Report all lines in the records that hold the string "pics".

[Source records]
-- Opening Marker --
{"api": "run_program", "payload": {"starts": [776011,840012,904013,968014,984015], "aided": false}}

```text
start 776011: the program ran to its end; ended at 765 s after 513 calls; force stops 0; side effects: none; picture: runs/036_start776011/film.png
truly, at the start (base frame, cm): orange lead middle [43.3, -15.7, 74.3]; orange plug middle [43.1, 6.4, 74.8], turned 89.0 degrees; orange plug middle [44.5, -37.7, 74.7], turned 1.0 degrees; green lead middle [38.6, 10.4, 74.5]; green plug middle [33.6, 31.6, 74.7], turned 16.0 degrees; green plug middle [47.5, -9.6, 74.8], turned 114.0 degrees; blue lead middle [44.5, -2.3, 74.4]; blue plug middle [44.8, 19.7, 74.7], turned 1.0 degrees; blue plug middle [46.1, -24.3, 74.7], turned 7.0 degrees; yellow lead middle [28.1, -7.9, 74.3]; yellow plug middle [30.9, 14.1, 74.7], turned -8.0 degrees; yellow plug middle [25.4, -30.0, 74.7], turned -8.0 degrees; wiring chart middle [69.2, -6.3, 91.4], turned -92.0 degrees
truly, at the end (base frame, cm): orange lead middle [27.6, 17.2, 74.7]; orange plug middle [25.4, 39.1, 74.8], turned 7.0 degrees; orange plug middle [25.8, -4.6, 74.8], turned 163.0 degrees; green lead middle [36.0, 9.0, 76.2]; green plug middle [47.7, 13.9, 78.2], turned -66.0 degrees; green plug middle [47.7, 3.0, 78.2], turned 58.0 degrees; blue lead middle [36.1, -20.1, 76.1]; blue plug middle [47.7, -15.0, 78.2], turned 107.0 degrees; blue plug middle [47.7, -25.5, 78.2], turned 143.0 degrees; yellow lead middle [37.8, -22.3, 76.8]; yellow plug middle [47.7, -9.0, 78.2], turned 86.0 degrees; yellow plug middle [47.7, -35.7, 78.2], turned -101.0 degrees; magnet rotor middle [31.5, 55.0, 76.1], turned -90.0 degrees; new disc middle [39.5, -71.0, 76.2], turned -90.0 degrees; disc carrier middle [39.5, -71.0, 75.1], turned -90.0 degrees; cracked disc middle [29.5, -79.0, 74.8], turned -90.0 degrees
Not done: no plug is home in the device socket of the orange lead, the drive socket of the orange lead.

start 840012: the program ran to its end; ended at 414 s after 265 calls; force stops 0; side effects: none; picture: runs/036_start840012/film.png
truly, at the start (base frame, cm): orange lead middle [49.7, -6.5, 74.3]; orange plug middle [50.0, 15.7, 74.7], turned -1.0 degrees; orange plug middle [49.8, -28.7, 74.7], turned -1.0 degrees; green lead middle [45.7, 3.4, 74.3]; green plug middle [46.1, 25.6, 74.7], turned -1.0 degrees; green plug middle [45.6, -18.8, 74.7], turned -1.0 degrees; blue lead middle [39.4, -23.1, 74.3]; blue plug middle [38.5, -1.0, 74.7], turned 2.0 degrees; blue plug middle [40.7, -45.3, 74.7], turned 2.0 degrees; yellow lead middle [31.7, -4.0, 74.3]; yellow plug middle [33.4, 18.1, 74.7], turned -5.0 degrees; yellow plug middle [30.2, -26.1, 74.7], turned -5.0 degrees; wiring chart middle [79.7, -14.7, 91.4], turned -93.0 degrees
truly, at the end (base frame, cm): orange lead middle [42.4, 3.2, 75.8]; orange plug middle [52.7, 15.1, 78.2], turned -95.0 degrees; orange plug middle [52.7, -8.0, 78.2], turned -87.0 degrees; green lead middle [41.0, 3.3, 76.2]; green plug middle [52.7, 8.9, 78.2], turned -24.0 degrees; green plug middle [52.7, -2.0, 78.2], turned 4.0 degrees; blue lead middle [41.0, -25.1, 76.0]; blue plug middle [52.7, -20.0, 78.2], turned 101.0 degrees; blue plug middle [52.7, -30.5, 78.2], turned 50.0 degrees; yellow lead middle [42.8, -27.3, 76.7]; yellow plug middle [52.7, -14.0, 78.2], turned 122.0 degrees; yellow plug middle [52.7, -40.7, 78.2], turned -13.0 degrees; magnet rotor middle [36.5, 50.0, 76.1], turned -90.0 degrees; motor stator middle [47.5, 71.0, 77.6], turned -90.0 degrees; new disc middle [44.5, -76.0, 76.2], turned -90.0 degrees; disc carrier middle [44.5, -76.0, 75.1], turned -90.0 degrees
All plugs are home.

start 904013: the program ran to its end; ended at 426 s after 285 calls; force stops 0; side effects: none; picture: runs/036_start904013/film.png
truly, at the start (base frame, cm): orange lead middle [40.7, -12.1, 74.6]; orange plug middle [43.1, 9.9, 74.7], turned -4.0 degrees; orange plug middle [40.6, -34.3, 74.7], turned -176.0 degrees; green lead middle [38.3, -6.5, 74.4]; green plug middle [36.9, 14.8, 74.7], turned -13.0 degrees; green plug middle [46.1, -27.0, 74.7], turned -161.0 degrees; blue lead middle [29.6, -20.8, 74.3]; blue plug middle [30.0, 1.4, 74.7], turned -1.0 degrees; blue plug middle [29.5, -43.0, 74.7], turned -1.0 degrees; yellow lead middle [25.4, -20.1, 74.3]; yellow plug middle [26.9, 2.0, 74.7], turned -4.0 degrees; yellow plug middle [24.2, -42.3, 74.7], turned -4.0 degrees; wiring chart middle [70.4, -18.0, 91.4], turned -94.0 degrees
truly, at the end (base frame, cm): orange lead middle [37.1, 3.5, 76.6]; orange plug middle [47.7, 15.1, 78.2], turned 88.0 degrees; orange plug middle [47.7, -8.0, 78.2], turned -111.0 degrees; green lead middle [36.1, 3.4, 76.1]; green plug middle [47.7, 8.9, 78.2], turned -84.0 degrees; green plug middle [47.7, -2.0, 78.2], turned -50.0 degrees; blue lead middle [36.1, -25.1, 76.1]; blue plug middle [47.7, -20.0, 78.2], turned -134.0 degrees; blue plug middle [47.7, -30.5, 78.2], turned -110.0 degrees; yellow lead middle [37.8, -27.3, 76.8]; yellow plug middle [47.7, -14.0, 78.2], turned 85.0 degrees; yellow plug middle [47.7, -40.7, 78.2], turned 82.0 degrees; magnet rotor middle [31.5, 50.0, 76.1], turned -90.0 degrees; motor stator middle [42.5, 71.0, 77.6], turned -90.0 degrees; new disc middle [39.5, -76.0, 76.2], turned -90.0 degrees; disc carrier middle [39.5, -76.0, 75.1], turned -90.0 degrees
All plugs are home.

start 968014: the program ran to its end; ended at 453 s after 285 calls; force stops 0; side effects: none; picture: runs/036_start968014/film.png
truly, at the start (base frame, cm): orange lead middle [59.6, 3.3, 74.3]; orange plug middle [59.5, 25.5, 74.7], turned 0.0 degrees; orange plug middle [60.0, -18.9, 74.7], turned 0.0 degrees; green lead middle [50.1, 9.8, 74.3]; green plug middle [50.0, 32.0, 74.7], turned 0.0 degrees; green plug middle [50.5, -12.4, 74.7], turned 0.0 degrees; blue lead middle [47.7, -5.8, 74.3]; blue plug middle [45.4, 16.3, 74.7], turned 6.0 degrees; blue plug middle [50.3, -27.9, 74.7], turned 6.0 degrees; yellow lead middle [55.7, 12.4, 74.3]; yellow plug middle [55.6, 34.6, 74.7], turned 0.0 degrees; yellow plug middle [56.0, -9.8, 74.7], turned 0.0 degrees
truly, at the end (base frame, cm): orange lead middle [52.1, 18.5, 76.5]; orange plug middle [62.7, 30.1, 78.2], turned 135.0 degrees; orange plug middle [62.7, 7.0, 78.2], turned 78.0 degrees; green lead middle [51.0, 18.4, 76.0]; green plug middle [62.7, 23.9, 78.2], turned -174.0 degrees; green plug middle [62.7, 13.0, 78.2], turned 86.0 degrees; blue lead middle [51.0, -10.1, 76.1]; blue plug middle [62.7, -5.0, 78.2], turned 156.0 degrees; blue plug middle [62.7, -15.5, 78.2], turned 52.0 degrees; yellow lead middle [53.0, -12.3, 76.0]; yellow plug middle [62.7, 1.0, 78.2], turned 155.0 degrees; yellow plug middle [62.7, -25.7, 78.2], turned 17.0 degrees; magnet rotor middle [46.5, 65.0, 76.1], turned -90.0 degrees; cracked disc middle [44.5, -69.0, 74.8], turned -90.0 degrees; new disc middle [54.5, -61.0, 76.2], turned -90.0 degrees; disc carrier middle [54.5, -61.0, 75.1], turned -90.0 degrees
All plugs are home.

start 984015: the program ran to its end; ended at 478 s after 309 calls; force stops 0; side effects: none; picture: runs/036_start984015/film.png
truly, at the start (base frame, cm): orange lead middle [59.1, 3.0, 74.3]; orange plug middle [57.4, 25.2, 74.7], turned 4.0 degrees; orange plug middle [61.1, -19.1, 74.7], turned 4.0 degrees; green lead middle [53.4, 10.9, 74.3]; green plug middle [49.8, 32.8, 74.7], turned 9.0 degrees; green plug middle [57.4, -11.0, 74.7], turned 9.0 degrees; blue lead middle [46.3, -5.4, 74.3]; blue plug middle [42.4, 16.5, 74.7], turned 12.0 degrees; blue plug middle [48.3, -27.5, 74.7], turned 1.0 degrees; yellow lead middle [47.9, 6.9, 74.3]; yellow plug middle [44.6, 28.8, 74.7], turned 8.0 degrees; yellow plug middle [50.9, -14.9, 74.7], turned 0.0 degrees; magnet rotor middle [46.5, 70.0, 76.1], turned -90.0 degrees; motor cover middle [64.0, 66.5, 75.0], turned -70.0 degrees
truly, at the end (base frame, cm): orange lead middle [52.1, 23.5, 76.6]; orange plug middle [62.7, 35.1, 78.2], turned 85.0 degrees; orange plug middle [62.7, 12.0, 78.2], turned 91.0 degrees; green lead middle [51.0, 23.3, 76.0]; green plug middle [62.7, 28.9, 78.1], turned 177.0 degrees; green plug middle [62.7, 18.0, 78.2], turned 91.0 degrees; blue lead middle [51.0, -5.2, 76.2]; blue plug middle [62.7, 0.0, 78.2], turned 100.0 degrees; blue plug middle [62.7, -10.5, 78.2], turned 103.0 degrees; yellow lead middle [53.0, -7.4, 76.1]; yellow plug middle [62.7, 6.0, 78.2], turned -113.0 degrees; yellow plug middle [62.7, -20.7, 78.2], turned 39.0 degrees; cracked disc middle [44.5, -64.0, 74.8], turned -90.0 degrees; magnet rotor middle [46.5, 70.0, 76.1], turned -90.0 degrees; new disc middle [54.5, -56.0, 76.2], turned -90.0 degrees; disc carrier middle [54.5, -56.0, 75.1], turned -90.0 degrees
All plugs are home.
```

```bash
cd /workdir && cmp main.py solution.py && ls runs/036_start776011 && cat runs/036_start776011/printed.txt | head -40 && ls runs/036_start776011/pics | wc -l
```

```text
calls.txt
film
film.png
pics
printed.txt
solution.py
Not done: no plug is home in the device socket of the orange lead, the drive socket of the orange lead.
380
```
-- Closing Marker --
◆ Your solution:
cd /workdir && cmp main.py solution.py && ls runs/036_start776011 && cat runs/036_start776011/printed.txt | head -40 && ls runs/036_start776011/pics | wc -l
pics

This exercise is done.